Le Théâtre de l’Opéra à la Cité de la Culture Chedli Klibi a vibré dimanche soir au rythme de l’ouverture officielle de la 7ème édition des Journées des Arts de la Marionnette de Carthage (JAMC) qui coïncide avec la célébration du 50ème anniversaire de la création du Centre National des Arts de la Marionnette.

Dans son mot d’ouverture, Imed Mediouni, directeur des JAMC et du Centre National des Arts de la Marionnette, a souligné que malgré les cinquante années écoulées, “les marionnettes n’ont pas vieilli ; c’est plutôt l’imaginaire, la beauté et l’expérimentation qui ont grandi avec elles”. Il a décrit cet art comme un langage humain universel, capable de transformer la société. L’art de la marionnette, a-t-il ajouté, est un “art au double discours: s’il semble s’adresser aux enfants, il bouscule les adultes en les plaçant face à des miroirs qui reflètent leurs propres mouvements, oscillant entre dérision et douleur, entre l’ombre et la lumière”.

Présent au nom de la ministre des Affaires Culturelles, Noomen Hamrouni, directeur des arts audiovisuels, a salué l’évolution remarquable de cet art en Tunisie et le rayonnement croissant des JAMC à l’échelle arabe et internationale. Cette 7ème édition, a-t-il mentionné, témoigne de cette vitalité avec la participation de 16 pays et un programme comprenant des spectacles de haut niveau, des masterclass, des colloques scientifiques ainsi que des expositions variées.

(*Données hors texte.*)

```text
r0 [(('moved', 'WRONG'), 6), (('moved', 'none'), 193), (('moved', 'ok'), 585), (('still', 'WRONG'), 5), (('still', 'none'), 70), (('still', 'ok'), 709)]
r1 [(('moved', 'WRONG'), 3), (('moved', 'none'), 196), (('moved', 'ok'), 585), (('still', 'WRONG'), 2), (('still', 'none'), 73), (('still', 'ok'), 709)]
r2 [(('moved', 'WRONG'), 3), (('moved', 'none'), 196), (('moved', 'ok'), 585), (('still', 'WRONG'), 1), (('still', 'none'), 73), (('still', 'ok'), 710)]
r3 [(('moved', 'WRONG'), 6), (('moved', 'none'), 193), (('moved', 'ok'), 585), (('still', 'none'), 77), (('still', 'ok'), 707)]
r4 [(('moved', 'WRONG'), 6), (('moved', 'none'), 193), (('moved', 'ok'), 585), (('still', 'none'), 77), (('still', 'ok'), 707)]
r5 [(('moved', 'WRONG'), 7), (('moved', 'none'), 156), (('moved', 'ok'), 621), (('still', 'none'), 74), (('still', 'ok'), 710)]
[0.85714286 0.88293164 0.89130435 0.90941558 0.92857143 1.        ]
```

La cérémonie, orchestrée par le metteur en scène Oussema Makni, a offert une succession de tableaux chorégraphiques et de performances techniques. Parmi les moments forts : Un monologue poignant interprété par Taher Issa El Arbi, extrait de la pièce “Min al-Ishq Ma Qatal” (De l’amour ce qui tue).

Un hommage a été également rendu au metteur en scène Hassan Mouaden à travers des extraits de ses œuvres emblématiques, notamment “Le Maître et l’Esclave” porté par Mounir Ammari, et “L’Orage” présenté par les jeunes talents du Centre National.

Des hommages ont été rendus à la mémoire de Abdelaziz Mimouni, ainsi qu’à Monia Abid (ancienne directrice), Habiba Jendoubi (doyenne des marionnettistes) et Kassem Ismail Chermiti.

La soirée s’est achevée en apothéose avec la projection de la bande-annonce officielle de la 7ème édition, tandis que la salle des Jeunes Créateurs accueillait la pièce “Le Manteau” (Al-Kabout), une création scénique produite par le Centre National d’art de la marionnette, adaptée d’un texte le Manteau de Nicolai Gogol. Conçue et mise en scène par Amir Ayouni, cette œuvre muette propose une immersion visuelle et dramaturgique où la marionnette devient langage universel.